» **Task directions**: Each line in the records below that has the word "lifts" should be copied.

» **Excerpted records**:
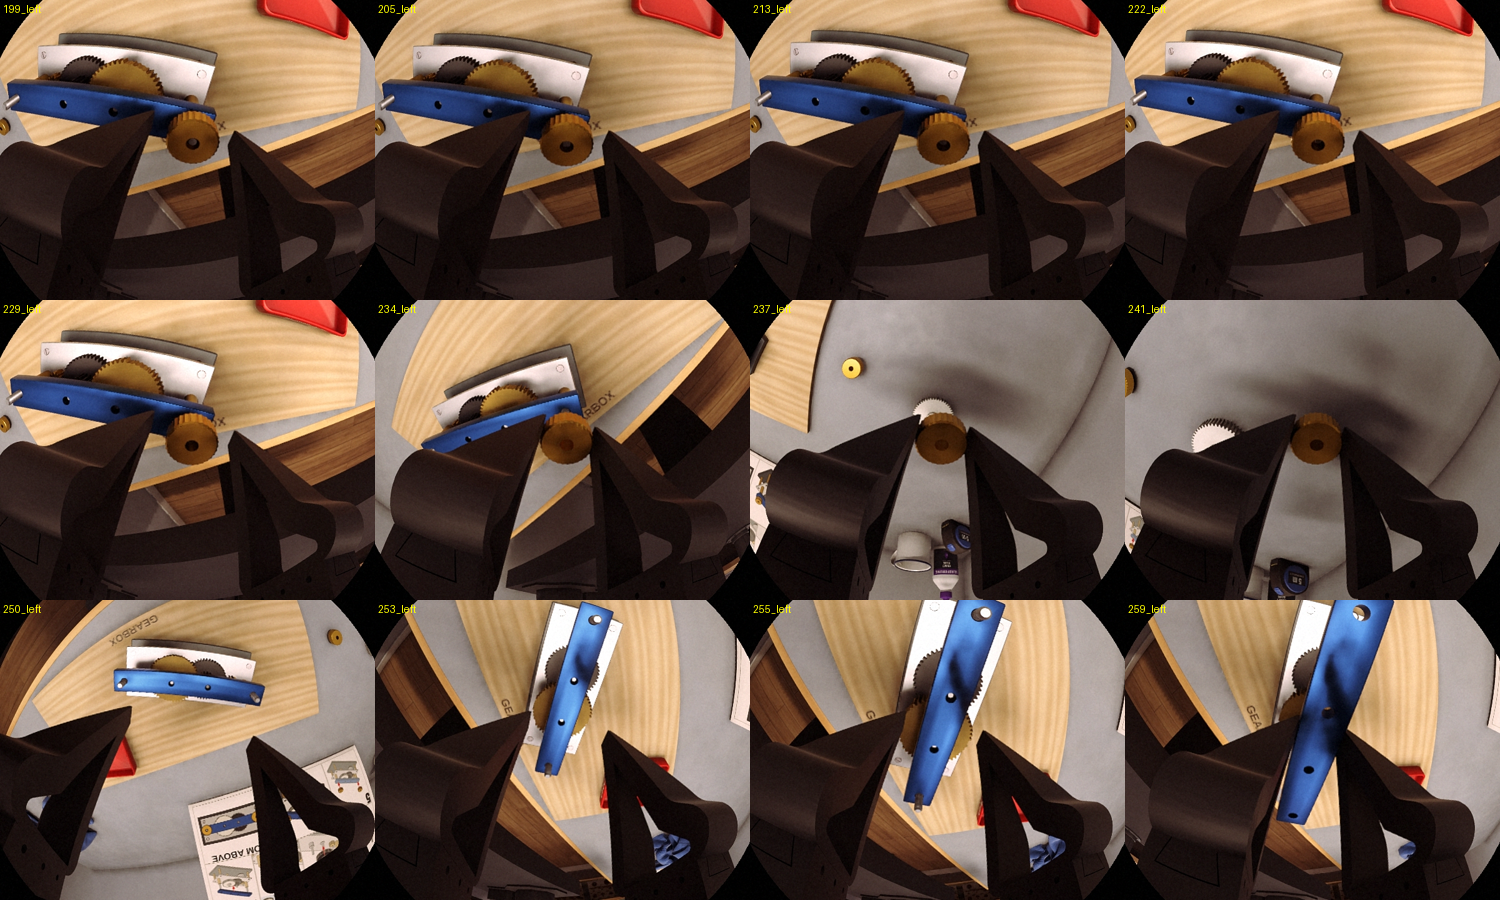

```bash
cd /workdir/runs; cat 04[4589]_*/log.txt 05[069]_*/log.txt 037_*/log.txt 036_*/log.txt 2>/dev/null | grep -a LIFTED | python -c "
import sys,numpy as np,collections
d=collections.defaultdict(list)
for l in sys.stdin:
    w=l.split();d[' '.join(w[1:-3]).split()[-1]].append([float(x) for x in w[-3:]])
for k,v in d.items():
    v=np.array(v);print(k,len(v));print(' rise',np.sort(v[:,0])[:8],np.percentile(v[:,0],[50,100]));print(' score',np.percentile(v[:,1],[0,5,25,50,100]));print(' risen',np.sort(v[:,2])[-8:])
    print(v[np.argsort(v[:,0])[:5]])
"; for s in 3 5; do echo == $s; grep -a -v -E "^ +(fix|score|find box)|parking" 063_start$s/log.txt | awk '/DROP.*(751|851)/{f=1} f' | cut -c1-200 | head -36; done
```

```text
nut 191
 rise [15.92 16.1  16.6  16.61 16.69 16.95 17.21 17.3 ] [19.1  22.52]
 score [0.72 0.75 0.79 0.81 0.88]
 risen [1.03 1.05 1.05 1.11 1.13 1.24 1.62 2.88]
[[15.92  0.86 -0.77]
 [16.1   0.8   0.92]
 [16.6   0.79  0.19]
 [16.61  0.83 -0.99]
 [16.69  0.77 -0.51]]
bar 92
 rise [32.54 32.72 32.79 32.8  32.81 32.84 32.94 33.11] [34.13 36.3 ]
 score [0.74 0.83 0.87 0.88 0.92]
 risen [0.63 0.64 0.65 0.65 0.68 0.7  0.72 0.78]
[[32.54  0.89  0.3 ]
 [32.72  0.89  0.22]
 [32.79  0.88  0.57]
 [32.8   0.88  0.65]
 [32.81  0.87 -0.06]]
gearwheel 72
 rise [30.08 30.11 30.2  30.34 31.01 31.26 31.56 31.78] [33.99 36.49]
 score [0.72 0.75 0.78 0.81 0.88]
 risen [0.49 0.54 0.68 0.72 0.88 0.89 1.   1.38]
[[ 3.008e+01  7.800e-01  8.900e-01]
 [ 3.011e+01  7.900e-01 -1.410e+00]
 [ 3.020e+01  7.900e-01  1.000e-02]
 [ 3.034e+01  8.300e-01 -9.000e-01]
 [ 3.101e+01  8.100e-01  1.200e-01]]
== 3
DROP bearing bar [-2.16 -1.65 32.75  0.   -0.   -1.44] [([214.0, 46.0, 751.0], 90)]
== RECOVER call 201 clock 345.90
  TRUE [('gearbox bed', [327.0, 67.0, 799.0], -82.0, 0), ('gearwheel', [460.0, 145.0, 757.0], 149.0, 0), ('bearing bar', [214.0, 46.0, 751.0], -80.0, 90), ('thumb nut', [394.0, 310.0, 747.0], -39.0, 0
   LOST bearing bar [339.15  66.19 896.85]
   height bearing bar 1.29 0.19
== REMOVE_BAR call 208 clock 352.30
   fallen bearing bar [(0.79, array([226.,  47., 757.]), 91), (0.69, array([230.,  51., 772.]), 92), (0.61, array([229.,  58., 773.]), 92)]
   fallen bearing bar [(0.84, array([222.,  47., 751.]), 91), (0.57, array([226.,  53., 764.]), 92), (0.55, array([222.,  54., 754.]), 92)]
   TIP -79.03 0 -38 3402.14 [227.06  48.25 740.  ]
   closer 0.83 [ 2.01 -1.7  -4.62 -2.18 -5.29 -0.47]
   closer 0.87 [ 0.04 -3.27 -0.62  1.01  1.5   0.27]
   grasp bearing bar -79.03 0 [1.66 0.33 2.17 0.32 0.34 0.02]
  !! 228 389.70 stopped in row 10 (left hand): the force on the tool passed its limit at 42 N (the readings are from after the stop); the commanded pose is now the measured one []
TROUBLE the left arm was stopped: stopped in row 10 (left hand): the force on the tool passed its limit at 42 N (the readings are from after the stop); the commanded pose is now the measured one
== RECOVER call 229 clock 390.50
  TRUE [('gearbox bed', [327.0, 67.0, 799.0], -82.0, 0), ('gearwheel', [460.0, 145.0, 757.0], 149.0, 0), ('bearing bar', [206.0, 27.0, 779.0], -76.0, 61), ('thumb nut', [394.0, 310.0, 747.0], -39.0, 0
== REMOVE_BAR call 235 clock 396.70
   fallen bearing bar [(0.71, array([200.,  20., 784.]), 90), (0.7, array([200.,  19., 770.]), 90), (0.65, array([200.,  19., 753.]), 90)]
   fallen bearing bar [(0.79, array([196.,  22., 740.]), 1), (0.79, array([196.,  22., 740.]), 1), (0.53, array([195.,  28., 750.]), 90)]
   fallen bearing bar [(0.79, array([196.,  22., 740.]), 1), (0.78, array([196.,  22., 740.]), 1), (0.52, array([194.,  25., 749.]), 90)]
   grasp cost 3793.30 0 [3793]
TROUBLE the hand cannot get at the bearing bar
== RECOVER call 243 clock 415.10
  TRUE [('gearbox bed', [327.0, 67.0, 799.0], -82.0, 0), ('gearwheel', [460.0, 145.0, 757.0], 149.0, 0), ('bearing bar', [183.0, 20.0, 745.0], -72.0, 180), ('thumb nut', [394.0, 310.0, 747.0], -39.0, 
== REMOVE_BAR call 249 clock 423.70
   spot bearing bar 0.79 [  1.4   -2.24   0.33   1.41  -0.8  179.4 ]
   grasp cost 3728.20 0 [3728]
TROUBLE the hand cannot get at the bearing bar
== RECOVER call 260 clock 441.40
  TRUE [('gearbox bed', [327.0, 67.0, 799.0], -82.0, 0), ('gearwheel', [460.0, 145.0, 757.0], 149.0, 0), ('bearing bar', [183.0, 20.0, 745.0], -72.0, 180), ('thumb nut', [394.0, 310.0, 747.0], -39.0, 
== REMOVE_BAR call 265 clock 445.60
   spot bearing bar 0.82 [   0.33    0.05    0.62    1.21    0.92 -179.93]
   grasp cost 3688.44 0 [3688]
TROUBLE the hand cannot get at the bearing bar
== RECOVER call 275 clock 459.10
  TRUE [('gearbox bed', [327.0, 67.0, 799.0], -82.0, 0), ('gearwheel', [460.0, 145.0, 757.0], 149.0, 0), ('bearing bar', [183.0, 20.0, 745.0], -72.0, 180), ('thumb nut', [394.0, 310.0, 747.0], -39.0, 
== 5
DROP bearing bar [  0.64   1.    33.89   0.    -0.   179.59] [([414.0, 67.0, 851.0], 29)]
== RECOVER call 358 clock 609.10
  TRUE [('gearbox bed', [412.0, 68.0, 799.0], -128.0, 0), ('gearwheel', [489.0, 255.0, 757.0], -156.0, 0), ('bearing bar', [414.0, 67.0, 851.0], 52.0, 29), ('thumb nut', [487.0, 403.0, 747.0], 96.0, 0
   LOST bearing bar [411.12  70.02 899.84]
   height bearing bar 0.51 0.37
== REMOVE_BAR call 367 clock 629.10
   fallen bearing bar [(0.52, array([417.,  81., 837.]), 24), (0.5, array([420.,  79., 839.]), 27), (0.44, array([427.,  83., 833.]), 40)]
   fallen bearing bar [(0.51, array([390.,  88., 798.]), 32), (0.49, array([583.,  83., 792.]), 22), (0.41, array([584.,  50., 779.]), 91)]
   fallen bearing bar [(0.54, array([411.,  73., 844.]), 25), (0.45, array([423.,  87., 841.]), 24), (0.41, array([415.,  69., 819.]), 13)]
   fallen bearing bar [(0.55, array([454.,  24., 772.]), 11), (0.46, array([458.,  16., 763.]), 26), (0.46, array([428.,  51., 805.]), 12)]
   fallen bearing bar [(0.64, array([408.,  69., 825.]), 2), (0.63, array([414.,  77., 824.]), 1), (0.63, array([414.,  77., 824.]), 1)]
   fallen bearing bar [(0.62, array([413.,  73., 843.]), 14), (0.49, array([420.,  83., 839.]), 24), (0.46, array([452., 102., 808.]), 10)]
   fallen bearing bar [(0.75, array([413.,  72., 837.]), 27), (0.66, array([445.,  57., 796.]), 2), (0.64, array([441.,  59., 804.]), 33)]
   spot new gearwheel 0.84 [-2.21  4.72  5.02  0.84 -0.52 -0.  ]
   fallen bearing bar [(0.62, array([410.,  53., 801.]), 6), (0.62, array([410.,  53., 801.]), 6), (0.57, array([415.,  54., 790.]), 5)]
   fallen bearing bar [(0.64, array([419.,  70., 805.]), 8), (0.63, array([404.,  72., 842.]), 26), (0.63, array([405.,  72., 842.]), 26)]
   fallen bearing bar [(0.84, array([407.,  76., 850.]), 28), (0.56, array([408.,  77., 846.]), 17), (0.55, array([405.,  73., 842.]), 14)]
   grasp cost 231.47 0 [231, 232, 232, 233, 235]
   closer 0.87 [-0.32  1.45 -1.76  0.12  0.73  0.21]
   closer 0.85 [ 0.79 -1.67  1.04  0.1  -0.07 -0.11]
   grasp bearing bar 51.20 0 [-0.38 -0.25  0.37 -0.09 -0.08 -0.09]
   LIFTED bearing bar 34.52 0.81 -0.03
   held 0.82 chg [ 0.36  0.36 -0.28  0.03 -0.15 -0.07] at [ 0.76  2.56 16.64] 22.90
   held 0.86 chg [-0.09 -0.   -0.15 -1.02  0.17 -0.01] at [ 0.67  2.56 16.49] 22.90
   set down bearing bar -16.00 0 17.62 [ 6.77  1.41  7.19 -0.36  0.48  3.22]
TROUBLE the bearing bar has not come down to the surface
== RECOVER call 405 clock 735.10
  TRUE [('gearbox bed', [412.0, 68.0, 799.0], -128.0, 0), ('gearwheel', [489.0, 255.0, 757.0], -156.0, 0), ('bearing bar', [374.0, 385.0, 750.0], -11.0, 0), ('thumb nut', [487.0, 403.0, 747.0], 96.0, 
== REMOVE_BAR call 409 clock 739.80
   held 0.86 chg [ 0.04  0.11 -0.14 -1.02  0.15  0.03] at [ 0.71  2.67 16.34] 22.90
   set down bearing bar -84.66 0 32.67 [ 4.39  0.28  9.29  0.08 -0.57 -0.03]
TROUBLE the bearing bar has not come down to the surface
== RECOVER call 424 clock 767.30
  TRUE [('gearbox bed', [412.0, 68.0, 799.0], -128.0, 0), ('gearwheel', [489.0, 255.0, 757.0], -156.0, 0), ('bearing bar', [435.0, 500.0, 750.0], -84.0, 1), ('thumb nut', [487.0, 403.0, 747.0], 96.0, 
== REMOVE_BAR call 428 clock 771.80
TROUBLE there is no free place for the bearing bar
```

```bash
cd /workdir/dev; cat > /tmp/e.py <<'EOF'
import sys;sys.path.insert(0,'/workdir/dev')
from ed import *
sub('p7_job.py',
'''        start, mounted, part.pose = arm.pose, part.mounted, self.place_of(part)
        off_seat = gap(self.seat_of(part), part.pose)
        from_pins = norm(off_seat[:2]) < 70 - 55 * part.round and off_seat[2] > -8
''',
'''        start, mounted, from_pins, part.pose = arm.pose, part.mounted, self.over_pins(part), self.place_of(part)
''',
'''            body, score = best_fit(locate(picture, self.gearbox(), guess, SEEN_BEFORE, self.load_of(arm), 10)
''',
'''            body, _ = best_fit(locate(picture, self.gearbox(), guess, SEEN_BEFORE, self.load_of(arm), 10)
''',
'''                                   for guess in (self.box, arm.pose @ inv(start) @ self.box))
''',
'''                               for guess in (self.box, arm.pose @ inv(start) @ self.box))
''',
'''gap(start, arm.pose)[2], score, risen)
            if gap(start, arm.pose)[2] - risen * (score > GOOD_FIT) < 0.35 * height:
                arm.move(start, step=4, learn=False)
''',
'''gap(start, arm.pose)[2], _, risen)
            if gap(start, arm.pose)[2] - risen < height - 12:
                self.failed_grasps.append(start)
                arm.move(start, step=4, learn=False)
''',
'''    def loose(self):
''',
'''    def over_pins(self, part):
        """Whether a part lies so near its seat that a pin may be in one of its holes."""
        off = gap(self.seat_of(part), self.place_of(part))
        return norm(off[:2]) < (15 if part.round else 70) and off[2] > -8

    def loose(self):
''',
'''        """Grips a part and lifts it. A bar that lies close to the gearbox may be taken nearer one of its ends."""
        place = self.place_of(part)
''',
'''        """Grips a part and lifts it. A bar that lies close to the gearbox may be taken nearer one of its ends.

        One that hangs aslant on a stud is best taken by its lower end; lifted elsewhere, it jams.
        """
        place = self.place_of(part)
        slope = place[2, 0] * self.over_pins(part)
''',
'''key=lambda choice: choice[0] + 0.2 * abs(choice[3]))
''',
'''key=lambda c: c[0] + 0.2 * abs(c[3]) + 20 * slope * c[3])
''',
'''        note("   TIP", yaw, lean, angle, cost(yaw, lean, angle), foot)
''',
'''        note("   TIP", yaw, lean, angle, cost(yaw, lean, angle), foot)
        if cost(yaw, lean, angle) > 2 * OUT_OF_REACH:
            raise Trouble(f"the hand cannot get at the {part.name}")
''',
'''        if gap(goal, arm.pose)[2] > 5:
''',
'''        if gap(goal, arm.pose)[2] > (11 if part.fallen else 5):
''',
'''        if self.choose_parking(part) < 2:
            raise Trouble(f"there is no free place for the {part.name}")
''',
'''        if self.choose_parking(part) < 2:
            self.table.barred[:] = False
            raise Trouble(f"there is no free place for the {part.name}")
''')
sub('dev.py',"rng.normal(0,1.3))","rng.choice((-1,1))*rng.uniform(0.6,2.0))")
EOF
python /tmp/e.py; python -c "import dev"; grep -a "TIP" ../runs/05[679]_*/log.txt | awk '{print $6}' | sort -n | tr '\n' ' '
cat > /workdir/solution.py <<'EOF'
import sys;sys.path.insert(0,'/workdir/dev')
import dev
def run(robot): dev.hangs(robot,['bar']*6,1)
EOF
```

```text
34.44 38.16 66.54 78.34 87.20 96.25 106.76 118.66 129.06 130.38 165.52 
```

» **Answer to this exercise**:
'''        """Grips a part and lifts it. A bar that lies close to the gearbox may be taken nearer one of its ends."""
'''        """Grips a part and lifts it. A bar that lies close to the gearbox may be taken nearer one of its ends.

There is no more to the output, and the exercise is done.